Zahava Feldstein

Toward a New Definition of Campus Antisemitism

The new antisemitism wears a moral facewhy we need a new definition now

“All children deserve to be treated with humanity,” my Stanford classmate appealed during a graduate seminar.

Out of nowhere, another classmate responded: that’s why she couldn’t stop thinking about how Israel doesn’t care about Gazan schoolchildren. I interrupted. “Israel doesn’t fund Gazan schools. Mostly, UNRWA does.” She clarified: Israel had manipulated UN member states into cutting funding from the United Nations Relief and Works Agency for Palestinian Refugees in the Near East (UNRWA)—timing its announcement that agency employees participated in the October 7 massacre to weaponize antisemitism and punish Palestinians.

In seconds, a conversation about American schools transformed from a moral appeal into a full-blown conspiracy: that the Jewish state controls global institutions and bends the will of Western powers. I clocked what was happening, and alone stated her bias. 

That moment captures something we lack the language to describe. Campus antisemitism today is not just an extension of classical antisemitic tropes. It’s not just antizionism. It’s a hybrid form—a fusion of ancient stereotypes with modern progressive language, repackaged through social justice discourse and performative morality.
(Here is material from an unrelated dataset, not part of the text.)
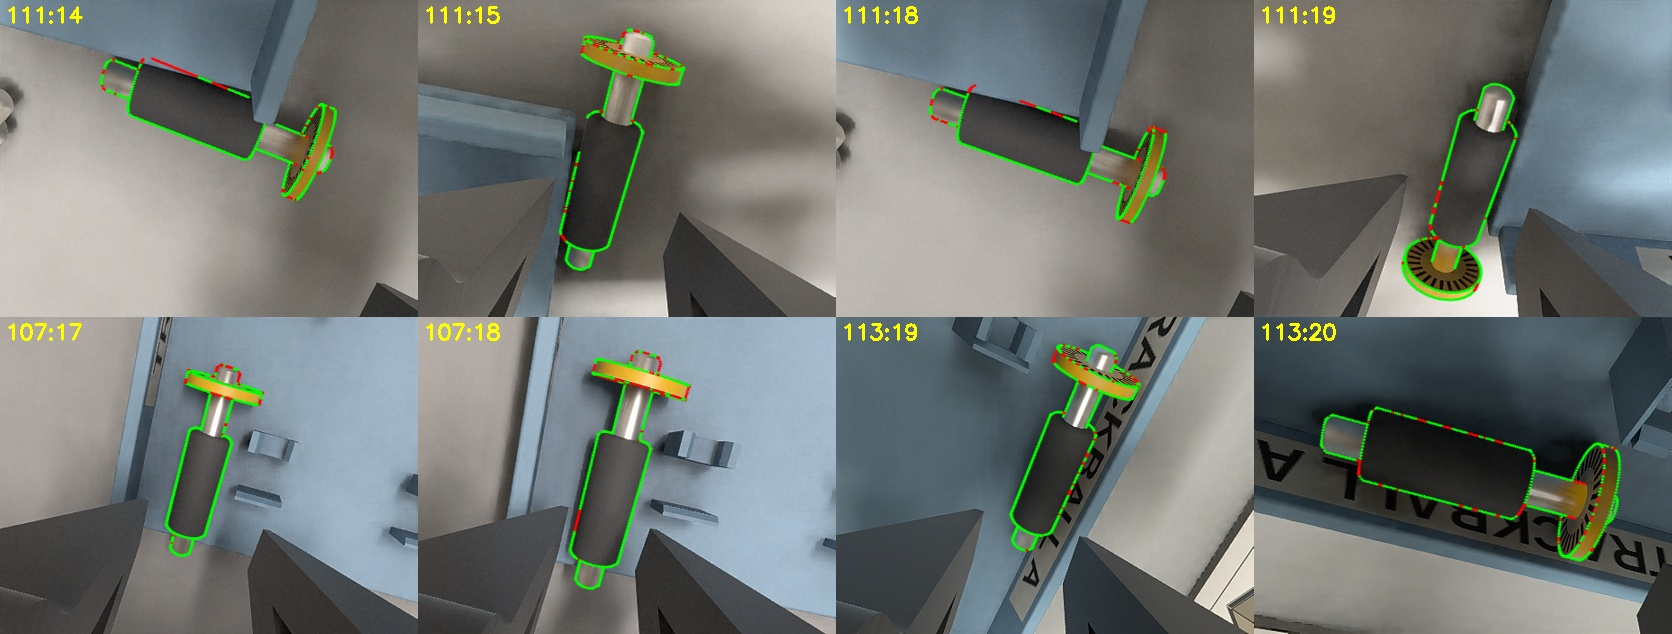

And we lack the vocabulary to name it.

The moment I challenged her logic, I was cast as the enemy—not because I was wrong, but because I countered her attempt to spread misinformation. Because I refused to perform the expected participation in a conspiracy about Jews puppeteering global affairs. Because no one came to my defense. The teaching team ended class early. 

Today’s college and university campuses prize moral performance over factual literacy. So how do we build a framework capable of naming conspiratorial hatred from the far right, the scapegoating impulses of progressive politics, and the ritualized bias of academic culture?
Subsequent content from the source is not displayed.